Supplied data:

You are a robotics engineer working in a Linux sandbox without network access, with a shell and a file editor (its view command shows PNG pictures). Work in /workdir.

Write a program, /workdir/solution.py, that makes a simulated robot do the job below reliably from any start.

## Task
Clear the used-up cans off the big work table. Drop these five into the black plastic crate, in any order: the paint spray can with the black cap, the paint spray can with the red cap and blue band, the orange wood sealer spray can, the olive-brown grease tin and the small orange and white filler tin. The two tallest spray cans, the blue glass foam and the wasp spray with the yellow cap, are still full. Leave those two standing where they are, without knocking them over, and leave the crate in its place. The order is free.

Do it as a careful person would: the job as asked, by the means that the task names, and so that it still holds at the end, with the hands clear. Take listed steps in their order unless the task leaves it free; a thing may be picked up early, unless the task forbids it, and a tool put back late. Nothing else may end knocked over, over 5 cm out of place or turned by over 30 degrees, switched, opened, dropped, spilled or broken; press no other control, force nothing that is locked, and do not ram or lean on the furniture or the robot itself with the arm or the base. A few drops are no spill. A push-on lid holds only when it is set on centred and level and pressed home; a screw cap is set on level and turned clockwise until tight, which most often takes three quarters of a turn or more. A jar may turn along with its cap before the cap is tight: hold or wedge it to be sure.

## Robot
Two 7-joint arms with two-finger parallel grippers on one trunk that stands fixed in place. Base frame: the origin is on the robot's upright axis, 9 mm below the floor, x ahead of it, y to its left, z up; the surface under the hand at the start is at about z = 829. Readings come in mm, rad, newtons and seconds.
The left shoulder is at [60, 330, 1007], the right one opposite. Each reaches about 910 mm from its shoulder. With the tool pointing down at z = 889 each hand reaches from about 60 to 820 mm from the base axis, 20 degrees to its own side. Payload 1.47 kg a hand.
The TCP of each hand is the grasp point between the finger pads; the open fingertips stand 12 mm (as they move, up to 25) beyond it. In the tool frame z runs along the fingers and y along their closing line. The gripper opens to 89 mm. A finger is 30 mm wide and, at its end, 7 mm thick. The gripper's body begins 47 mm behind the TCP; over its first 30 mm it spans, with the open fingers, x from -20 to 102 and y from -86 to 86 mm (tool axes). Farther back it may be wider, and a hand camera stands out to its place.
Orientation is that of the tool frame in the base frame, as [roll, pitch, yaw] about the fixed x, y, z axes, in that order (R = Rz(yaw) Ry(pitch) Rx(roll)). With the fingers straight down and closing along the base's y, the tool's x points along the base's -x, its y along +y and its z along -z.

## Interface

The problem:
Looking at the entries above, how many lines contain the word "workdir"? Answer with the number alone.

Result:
2